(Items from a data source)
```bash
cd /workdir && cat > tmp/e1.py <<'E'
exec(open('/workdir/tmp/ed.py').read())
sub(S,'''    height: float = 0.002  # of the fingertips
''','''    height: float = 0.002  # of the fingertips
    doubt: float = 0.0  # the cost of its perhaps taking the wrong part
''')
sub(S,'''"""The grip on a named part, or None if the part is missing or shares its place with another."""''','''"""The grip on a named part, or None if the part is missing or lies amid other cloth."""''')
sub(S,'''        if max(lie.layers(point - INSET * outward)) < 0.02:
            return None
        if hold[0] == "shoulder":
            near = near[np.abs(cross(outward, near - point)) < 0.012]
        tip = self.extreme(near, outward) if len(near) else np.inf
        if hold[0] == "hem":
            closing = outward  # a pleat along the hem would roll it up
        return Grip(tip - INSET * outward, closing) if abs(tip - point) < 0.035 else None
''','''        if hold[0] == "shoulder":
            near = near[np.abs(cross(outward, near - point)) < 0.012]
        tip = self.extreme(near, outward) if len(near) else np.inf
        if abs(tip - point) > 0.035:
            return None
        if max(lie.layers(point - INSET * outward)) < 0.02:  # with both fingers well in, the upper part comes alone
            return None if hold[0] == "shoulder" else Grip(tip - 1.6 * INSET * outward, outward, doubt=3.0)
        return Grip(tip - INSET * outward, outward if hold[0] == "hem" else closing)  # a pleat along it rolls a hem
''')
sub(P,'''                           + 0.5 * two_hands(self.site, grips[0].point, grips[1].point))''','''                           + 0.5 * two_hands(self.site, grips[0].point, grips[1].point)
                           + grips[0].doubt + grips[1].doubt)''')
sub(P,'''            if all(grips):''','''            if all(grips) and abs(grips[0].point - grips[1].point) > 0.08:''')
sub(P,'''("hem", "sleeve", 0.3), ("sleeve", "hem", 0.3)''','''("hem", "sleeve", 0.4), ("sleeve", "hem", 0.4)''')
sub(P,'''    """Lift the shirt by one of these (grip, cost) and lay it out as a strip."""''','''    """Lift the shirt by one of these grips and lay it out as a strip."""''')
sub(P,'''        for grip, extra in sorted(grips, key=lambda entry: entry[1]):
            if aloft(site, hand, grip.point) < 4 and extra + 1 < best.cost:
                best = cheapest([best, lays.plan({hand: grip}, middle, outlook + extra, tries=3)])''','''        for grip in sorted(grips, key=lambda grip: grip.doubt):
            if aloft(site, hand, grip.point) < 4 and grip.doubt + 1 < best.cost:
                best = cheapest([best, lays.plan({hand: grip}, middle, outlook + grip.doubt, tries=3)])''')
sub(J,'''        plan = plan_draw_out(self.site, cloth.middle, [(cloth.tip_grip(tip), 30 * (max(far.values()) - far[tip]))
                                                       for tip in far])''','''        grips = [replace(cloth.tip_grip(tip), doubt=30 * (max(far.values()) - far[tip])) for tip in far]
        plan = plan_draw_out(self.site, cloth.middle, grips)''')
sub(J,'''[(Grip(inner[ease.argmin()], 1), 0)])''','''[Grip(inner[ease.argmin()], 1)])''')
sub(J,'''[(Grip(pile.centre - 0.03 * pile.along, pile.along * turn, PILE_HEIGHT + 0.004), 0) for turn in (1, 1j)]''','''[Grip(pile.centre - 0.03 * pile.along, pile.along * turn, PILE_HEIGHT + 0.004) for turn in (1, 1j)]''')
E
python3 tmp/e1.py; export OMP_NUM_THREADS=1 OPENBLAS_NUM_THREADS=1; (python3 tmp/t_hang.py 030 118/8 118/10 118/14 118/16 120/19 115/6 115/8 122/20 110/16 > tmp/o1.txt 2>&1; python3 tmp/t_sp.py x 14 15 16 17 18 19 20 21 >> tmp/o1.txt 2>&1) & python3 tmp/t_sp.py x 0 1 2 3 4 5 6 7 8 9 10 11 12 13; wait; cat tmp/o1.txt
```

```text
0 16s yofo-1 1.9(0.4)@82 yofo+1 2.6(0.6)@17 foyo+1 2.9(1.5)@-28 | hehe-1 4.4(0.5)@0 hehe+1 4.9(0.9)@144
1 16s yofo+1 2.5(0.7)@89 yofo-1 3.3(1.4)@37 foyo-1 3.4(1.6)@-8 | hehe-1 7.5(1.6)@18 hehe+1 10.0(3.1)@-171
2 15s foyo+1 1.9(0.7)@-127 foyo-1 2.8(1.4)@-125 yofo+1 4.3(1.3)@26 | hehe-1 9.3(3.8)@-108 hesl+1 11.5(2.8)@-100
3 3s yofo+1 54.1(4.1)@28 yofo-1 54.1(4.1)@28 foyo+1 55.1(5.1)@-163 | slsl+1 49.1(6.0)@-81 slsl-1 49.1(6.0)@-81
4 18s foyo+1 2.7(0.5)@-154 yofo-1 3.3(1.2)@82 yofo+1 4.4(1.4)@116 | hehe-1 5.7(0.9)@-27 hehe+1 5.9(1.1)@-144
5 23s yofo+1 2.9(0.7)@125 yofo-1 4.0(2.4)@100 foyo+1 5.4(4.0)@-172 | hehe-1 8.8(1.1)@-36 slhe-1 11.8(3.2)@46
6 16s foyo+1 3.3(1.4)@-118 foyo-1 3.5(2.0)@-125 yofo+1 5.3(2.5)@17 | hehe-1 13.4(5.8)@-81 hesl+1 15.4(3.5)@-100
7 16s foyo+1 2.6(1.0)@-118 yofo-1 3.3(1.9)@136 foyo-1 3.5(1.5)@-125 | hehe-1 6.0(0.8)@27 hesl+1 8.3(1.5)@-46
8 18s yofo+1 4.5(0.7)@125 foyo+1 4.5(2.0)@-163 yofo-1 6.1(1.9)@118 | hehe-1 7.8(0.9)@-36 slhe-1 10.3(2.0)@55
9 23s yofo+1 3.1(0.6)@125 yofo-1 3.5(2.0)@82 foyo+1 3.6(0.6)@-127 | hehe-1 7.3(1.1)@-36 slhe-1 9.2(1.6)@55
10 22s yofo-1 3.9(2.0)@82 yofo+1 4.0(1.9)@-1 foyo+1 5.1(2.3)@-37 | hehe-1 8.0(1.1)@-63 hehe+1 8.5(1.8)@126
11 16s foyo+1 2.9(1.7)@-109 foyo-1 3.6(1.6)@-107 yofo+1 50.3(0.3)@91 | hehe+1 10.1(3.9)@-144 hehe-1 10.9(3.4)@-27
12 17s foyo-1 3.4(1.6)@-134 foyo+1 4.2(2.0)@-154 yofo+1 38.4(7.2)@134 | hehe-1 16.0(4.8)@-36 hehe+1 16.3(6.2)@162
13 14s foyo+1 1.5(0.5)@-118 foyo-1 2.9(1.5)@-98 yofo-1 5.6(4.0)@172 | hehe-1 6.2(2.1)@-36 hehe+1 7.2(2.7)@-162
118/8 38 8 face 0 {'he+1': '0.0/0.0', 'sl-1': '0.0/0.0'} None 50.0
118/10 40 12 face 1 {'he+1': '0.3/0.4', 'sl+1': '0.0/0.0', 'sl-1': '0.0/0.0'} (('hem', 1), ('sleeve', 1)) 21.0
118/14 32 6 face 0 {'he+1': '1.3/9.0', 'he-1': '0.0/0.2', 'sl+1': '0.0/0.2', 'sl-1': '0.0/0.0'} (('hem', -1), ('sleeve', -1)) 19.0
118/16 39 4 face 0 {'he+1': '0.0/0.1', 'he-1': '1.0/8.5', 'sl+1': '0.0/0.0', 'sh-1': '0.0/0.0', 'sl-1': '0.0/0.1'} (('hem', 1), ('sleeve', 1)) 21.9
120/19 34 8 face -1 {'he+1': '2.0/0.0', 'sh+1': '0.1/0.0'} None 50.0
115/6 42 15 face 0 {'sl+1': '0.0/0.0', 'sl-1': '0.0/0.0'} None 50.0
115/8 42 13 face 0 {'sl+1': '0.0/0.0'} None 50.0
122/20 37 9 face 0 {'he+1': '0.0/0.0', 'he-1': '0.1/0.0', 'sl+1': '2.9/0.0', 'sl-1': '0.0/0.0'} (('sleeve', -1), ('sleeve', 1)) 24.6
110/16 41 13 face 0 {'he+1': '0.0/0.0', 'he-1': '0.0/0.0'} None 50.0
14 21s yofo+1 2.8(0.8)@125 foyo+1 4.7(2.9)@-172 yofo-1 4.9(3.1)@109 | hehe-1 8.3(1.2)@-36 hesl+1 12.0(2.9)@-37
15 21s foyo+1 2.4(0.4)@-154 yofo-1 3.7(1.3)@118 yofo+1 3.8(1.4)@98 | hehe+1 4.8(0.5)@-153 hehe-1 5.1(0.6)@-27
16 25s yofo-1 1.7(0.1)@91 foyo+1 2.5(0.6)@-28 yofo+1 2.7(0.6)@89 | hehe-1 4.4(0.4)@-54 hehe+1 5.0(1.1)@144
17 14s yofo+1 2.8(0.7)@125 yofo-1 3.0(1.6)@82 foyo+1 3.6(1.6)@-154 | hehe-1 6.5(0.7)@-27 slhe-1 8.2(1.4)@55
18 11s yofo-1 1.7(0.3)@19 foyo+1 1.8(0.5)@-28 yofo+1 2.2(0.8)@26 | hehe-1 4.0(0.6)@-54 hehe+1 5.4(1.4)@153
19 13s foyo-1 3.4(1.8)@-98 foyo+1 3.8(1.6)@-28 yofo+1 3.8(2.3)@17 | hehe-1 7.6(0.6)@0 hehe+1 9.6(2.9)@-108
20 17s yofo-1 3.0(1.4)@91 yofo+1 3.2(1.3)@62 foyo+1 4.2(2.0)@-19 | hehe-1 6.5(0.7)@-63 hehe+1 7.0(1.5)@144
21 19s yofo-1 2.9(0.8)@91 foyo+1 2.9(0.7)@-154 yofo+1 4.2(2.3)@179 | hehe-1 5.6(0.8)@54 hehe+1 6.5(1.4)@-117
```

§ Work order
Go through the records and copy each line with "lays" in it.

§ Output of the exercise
                best = cheapest([best, lays.plan({hand: grip}, middle, outlook + extra, tries=3)])''','''        for grip in sorted(grips, key=lambda grip: grip.doubt):
                best = cheapest([best, lays.plan({hand: grip}, middle, outlook + grip.doubt, tries=3)])''')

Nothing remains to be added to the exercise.